Mayetiola thujae

Scientific classification
- Domain: Eukaryota
- Kingdom: Animalia
- Phylum: Arthropoda
- Class: Insecta
- Order: Diptera
- Family: Cecidomyiidae
- Genus: Mayetiola
- Species: M. thujae
- Binomial name: Mayetiola thujae Hedlin, 1959 (Originally Phytophaga thujae)
- Synonyms: Phytophaga thujae

= Mayetiola thujae =

- Genus: Mayetiola
- Species: thujae
- Authority: Hedlin, 1959 (Originally Phytophaga thujae)
- Synonyms: Phytophaga thujae

Species of fly

Mayetiola thujae, the redcedar cone midge, is a species of gall midge that infects western redcedar (Thuja plicata) cones.

==Description==
Males are 2.44 mm long on average. Females are somewhat larger, averaging 2.77 mm in length, and have retractible ovipositors. The adults of both sexes are dark gray.

==Ecology==
Eggs are laid on the inner surface of female western redcedar cones in the March or April, shortly after pollination occurs.

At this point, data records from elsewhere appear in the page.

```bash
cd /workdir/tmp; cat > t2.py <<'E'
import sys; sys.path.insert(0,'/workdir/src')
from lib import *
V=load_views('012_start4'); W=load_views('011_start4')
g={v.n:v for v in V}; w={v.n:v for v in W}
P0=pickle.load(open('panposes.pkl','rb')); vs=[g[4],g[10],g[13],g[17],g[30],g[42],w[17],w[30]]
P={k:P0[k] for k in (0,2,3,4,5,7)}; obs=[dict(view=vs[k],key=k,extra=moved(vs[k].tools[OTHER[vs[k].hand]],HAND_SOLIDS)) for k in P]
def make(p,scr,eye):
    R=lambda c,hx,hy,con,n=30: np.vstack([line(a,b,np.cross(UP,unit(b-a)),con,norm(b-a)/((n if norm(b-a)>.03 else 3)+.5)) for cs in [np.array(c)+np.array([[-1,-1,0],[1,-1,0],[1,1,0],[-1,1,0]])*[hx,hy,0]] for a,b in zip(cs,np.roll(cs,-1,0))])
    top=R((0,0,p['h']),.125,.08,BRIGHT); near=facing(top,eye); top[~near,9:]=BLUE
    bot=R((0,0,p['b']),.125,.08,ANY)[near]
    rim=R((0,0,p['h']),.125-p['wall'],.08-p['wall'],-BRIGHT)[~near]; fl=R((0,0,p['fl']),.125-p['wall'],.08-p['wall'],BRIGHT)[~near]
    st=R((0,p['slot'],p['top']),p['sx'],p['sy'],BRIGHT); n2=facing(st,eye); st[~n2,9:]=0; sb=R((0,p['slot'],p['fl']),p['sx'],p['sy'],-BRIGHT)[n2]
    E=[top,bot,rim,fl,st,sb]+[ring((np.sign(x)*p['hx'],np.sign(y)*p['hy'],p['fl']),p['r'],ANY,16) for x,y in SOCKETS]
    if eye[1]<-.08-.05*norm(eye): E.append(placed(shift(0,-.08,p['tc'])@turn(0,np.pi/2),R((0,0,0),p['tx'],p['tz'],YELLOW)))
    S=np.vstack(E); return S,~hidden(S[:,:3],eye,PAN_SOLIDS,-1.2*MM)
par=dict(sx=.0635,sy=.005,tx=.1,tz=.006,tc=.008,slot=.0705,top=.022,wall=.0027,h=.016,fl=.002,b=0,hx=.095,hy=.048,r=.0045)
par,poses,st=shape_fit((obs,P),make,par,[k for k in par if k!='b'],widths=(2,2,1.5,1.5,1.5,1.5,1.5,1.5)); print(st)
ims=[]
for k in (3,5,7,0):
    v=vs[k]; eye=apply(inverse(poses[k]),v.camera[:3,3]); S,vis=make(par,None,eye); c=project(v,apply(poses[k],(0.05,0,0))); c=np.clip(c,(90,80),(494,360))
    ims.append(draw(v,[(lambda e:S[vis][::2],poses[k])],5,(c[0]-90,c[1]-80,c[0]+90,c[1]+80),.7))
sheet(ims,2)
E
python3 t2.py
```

The eggs are oblong and translucent, but appear to be orange due to the color of the larvae. The eggs hatch in April or May after a month of incubation. The larvae, which grow up to 4 mm long, feed on the seeds and tissue of the cone before beginning to pupate in late summer.

As a control measure, insecticides can be applied to western redcedar cones in the spring. The larvae are often infected by parasitoid wasps of the family Chalcididae.